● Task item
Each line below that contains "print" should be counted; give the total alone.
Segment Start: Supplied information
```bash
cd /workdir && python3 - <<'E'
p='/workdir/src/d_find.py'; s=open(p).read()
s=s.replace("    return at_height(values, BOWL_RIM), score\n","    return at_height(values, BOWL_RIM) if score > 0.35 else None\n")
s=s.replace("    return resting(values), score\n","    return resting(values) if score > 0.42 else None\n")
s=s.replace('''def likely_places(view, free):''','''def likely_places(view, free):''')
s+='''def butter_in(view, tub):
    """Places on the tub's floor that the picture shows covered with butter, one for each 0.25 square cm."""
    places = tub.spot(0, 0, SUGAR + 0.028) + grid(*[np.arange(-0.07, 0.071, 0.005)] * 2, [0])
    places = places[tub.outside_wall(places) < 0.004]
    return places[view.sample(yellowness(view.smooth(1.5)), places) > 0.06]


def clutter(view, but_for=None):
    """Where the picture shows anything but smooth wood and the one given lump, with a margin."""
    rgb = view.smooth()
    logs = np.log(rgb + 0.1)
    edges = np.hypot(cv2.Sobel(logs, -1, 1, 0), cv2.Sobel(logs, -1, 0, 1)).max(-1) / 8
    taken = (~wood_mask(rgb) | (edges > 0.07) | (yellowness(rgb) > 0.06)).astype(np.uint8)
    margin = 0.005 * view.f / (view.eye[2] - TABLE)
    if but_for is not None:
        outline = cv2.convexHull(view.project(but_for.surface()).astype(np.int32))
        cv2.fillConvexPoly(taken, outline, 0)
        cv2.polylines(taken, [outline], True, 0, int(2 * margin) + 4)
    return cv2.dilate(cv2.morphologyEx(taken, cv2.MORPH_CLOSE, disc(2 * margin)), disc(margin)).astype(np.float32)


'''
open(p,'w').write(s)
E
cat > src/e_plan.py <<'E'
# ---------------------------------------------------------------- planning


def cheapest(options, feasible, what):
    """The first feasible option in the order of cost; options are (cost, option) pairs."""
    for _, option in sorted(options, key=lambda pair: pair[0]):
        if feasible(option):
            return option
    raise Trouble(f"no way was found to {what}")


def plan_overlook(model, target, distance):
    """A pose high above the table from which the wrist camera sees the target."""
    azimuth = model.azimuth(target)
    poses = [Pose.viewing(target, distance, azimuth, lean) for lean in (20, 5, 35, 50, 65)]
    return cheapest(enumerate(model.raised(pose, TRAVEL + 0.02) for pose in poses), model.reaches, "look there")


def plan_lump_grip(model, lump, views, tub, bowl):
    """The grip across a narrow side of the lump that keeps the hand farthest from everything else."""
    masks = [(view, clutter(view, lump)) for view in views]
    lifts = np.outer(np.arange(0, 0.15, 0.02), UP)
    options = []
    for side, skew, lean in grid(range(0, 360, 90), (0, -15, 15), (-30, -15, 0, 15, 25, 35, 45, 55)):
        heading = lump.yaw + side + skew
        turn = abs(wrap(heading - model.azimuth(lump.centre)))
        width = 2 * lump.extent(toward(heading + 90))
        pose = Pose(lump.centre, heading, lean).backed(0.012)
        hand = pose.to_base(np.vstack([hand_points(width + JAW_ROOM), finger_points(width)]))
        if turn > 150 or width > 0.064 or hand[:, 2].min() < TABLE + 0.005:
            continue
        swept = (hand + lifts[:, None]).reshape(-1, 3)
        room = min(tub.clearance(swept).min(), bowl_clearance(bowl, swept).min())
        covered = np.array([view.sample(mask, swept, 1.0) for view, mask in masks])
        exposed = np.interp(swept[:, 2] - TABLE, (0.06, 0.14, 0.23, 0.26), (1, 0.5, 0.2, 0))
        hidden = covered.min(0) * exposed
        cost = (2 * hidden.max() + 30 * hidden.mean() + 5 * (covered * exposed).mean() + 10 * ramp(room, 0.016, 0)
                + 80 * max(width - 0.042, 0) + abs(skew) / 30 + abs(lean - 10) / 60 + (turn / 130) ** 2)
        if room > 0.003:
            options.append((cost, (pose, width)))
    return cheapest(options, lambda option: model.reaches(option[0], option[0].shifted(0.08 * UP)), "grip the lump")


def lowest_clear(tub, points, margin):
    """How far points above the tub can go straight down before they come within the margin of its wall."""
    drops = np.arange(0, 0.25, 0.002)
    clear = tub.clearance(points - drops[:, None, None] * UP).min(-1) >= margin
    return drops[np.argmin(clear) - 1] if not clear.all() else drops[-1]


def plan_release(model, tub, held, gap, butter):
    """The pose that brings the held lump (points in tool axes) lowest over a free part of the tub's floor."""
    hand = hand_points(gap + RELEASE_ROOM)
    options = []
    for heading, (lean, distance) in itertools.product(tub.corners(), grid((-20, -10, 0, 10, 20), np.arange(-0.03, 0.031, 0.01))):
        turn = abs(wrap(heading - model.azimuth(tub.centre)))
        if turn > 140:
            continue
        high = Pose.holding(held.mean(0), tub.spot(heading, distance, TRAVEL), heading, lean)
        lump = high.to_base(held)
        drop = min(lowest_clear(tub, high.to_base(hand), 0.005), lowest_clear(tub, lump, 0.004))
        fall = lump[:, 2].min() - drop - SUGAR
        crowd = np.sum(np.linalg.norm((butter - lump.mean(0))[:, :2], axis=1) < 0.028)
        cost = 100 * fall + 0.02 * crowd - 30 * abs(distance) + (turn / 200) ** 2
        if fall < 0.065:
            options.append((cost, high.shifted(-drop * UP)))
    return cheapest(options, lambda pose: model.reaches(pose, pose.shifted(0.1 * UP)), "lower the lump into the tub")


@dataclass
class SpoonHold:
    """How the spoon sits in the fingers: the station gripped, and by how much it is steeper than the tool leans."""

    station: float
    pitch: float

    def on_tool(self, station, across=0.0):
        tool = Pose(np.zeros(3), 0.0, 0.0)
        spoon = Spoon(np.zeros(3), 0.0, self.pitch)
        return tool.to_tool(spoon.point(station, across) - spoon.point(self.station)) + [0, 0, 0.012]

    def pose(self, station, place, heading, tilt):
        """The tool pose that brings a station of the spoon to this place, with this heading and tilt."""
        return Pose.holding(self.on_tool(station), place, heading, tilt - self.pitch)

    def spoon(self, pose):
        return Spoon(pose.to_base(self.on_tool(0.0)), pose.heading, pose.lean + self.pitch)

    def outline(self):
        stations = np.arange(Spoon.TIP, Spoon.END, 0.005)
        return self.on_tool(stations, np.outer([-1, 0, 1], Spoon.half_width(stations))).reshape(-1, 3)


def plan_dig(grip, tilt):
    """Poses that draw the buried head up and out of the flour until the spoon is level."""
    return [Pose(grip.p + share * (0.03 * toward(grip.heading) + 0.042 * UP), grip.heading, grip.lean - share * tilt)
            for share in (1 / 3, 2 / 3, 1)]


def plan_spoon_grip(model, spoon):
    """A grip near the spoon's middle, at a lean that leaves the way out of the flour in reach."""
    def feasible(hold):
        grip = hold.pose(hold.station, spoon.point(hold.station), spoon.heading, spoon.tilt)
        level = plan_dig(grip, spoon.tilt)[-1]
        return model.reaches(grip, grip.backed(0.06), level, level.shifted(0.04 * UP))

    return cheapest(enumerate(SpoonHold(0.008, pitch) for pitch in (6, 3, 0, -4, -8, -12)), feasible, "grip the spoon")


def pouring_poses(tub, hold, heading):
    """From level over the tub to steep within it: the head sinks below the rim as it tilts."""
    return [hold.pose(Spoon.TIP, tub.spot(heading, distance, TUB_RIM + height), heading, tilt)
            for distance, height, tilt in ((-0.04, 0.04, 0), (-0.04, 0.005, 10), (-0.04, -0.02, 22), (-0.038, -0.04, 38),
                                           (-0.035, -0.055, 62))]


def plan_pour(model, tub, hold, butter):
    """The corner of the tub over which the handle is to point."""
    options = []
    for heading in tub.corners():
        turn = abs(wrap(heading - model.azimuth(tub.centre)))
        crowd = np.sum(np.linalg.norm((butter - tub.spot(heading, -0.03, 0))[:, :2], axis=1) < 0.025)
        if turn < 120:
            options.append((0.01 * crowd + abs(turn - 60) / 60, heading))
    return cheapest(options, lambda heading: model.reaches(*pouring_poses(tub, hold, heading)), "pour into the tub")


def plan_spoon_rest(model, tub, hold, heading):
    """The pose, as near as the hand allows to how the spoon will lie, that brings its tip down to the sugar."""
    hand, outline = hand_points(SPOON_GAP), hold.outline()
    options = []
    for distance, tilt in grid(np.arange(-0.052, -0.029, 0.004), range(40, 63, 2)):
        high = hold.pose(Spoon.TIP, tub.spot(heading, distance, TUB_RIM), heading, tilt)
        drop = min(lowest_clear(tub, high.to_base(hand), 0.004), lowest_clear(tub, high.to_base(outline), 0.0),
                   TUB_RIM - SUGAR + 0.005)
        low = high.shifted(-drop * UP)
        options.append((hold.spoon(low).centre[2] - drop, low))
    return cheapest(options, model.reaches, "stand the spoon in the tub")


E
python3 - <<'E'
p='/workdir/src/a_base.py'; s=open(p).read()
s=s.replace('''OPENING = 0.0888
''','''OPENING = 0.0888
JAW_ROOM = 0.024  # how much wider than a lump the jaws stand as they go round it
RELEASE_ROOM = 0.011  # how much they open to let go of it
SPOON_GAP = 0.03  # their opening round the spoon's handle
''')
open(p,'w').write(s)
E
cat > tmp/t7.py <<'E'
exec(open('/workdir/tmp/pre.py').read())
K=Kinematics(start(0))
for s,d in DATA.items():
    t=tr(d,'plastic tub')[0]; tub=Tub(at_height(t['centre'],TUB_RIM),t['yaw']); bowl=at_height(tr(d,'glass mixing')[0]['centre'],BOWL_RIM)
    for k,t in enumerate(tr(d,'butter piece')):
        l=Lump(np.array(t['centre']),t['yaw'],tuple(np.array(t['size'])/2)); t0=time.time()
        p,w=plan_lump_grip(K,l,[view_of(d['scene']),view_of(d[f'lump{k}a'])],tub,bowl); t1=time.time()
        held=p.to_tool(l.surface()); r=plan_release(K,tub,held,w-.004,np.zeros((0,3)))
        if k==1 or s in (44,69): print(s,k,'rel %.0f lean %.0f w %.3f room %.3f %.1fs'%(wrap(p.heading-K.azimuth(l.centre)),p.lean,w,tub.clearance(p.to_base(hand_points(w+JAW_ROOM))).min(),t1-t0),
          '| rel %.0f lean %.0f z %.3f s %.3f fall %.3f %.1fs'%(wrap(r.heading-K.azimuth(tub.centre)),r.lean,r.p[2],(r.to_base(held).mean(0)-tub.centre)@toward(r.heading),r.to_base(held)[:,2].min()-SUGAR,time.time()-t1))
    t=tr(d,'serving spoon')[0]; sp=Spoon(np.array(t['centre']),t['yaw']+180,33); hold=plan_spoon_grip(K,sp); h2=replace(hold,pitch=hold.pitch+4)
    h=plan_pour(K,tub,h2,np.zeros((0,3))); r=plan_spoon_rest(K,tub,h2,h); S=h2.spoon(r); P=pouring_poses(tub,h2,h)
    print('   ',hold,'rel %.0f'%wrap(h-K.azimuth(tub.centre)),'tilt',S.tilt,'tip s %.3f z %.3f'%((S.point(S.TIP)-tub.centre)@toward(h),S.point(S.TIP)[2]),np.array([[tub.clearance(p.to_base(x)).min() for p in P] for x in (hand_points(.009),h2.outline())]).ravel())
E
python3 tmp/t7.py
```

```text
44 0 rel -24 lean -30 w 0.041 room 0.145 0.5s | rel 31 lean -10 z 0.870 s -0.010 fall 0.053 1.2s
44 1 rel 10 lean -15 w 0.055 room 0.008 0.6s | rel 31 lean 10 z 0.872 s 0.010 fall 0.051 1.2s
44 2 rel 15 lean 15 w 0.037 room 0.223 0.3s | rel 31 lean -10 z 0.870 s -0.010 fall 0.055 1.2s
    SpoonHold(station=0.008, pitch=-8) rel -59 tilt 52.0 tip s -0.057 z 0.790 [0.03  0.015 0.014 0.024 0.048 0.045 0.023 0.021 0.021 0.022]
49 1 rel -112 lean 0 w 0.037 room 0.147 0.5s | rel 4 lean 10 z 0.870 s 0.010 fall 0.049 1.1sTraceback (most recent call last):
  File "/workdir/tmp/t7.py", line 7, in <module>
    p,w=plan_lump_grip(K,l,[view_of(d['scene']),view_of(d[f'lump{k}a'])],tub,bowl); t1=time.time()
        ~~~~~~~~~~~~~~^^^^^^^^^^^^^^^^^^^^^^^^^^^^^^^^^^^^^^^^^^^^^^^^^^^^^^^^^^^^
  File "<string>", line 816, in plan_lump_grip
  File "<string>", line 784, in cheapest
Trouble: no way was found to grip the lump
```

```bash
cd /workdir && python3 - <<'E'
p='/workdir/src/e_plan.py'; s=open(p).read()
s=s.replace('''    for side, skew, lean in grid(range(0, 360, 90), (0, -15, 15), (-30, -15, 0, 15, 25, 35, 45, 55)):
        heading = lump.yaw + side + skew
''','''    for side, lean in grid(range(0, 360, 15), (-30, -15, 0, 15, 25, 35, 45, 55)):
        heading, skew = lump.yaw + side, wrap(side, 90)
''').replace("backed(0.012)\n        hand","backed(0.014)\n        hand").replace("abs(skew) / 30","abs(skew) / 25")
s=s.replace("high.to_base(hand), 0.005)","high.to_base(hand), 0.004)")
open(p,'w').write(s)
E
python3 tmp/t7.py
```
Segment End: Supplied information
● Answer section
2